Underscoring that merely mentioning spectrum as an asset in a company’s books of account does not make it a “corporate asset,” the Supreme Court remarked, “The statutory interpretation adopted by the corporate debtors for applying the IBC to the material resource of the nation—spectrum—by referring to it as an asset in their books of account, the Licence Agreement, the Tripartite Agreement, or the Spectrum Trading Guidelines, is like the tail wagging the dog.”

The Court added that statutory interpretation cannot be based on a myopic reading of definition clauses out of context. “Merely because spectrum can be treated as an ‘asset’ on the basis of certain attributes, such as possession and usage, lease and assignment, claim and liability, or credit and debt, the entirety of the telecom sector cannot be brought within the sweep of the IBC. The two statutes deal with different subjects, serve different purposes, abide by different legal frameworks, protect different rights, and create different liabilities,” it said.

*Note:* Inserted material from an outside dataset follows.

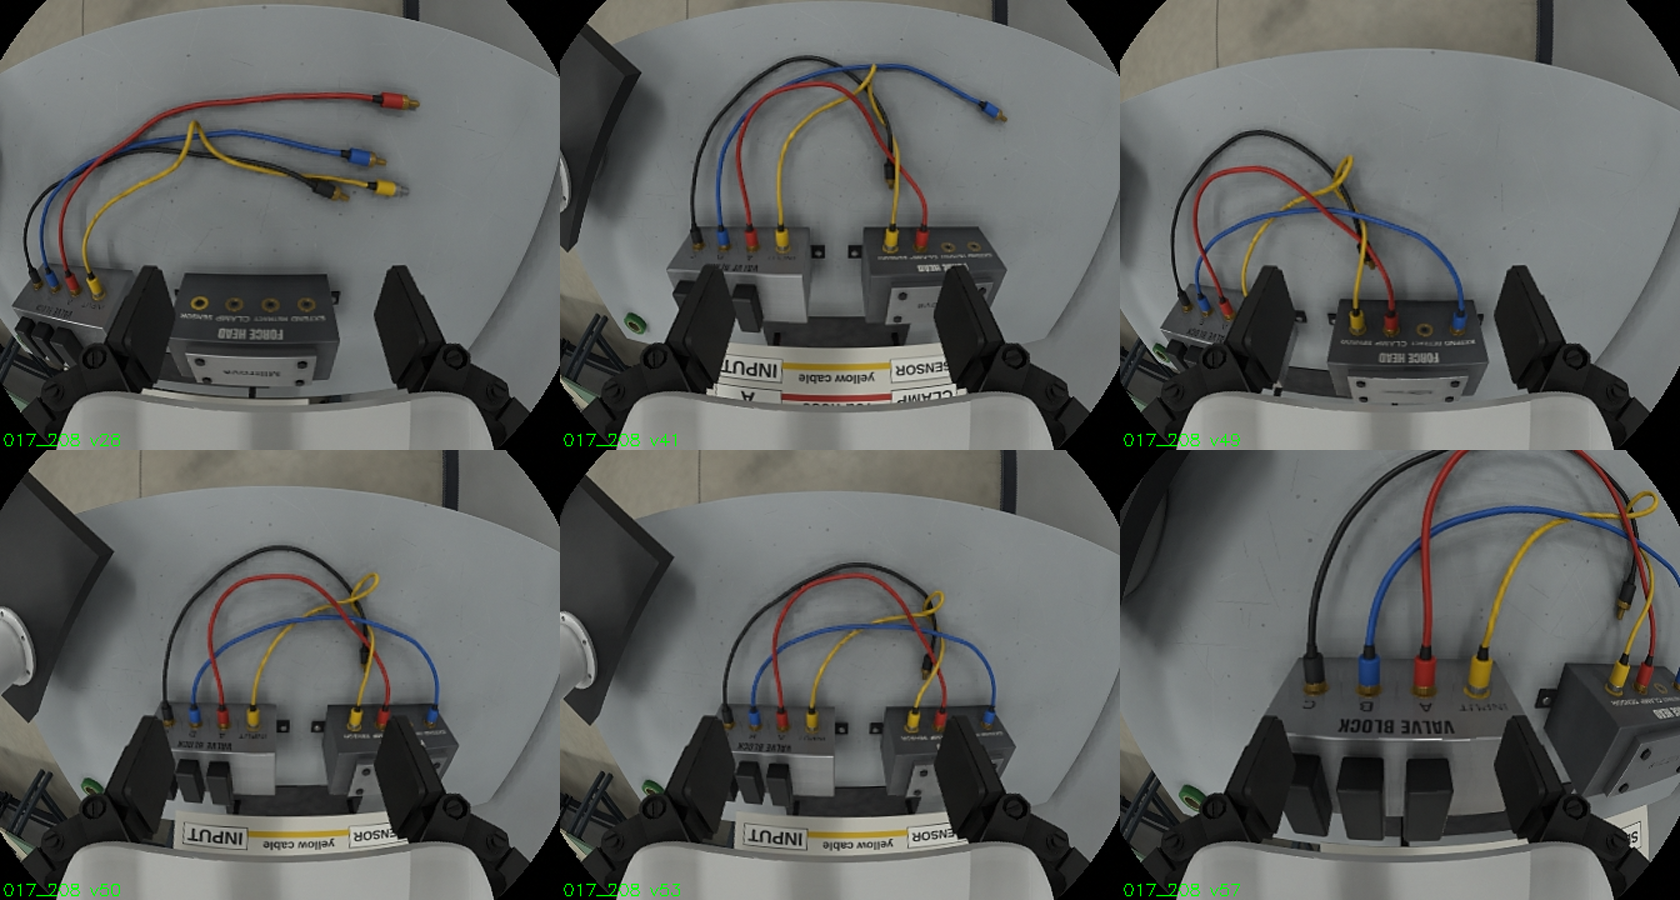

The ruling came in a case arising from insolvency proceedings involving Aircel Ltd, Dishnet Wireless Ltd, and Aircel Cellular Ltd. The companies had initiated voluntary corporate insolvency resolution under Section 10 of the IBC. They were granted telecom licences in 2006 under Unified Access Service Licence agreements and had acquired spectrum through government auctions.

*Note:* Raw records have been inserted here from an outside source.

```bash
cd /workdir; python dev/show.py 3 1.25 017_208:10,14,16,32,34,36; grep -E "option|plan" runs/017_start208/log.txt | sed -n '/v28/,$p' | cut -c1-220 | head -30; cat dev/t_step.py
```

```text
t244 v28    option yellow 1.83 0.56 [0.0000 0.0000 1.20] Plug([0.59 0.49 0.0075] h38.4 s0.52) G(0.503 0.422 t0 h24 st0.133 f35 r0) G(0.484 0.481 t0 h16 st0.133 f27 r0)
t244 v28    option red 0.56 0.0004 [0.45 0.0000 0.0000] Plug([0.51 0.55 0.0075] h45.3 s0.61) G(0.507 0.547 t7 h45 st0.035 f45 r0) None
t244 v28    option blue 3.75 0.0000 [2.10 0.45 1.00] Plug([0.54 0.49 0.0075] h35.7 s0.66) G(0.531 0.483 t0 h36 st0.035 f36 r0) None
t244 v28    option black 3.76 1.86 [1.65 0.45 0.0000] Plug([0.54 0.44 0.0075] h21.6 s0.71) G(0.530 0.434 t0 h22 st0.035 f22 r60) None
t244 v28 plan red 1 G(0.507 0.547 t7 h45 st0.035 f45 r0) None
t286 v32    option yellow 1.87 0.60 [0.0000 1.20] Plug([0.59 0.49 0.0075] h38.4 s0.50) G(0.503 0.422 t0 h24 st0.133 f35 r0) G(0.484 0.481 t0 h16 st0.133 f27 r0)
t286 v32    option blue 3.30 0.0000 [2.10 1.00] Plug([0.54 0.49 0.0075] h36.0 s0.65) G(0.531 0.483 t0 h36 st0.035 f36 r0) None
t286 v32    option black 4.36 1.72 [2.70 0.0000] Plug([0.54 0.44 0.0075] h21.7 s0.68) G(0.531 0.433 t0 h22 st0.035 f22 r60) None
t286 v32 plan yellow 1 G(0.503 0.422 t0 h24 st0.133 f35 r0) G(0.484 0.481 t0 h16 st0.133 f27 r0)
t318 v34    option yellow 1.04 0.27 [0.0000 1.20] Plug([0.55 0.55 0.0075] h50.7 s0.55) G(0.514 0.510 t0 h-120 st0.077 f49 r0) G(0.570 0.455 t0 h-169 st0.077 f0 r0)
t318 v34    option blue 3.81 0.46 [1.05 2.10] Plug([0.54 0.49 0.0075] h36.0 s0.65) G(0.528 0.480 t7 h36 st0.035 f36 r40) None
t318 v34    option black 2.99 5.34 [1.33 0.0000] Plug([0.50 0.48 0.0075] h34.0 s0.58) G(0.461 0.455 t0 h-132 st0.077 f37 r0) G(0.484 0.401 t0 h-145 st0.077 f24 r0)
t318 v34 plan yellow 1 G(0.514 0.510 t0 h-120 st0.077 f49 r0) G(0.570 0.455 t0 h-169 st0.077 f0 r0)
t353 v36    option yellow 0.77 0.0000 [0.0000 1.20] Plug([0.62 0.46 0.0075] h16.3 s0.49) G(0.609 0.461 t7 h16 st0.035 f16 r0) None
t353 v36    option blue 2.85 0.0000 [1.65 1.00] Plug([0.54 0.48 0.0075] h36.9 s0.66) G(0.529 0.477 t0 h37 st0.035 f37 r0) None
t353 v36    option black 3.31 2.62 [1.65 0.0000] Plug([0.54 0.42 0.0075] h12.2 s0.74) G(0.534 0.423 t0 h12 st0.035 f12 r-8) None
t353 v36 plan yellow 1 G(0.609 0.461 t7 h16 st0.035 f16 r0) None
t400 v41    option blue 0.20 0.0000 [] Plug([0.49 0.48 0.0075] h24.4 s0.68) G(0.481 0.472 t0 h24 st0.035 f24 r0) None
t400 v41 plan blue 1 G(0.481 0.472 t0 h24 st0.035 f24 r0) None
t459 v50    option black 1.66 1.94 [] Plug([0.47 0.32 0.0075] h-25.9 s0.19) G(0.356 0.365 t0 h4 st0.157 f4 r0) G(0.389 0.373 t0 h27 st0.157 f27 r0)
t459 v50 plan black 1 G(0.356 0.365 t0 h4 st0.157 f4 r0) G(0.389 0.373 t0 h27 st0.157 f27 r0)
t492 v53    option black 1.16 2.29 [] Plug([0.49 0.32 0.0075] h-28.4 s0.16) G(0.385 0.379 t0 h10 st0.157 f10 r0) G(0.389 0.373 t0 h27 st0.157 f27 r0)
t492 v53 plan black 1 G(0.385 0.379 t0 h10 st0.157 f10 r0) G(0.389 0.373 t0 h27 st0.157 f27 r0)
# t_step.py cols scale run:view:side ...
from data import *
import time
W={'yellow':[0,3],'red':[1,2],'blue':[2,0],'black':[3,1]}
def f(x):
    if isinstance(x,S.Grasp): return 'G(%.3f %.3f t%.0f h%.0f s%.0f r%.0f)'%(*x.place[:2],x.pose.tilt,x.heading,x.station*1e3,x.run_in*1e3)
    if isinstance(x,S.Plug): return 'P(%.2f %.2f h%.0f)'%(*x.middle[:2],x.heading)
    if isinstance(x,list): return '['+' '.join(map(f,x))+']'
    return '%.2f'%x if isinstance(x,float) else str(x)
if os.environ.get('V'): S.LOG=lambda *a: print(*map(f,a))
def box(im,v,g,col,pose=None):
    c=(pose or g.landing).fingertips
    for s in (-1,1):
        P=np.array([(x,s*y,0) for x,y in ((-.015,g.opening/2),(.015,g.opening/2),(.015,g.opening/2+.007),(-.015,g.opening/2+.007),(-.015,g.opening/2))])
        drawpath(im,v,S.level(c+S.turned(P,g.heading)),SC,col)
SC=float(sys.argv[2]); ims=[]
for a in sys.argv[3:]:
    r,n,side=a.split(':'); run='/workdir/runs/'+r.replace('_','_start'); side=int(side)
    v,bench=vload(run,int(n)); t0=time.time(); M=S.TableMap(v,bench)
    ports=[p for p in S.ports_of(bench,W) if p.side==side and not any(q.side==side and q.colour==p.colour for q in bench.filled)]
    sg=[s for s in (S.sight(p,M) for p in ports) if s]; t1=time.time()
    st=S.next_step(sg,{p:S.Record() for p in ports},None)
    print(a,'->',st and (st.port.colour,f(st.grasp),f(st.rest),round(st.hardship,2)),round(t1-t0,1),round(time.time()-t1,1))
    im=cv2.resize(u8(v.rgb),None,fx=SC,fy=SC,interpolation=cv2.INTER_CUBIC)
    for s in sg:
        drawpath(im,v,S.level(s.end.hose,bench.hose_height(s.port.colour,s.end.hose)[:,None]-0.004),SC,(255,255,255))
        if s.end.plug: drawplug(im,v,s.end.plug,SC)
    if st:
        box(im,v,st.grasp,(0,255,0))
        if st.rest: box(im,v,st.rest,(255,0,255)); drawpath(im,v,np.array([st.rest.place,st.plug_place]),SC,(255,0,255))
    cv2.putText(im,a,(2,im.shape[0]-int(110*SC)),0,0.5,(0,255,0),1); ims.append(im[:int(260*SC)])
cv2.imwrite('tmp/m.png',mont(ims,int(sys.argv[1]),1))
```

During the insolvency resolution process, the right to use spectrum was treated as part of the companies’ assets.

The Central Government challenged this classification, arguing that spectrum is a sovereign natural resource held in trust for the public and cannot be considered a company asset capable of restructuring under insolvency law.

The National Company Law Appellate Tribunal (NCLAT) had earlier held that while ownership of spectrum vests in the nation, the right to use it is an intangible asset of the licensee. It ruled that such rights could be included in insolvency proceedings and that licence dues and deferred spectrum payments qualify as operational debt under the IBC. At the same time, it clarified that spectrum could not be used without clearing outstanding dues and that insolvency proceedings could not extinguish government claims.

The Supreme Court examined whether telecom companies could rely on the moratorium under Section 14 of the IBC to reorganise their assets, including auctioned spectrum. It held that the answer depended on the legal nature of spectrum, which it described as a “material resource of the community.”

Concluding the matter, the Bench held that the IBC cannot override the statutory framework governing natural resources and that insolvency proceedings do not convert spectrum into a freely transferable corporate asset.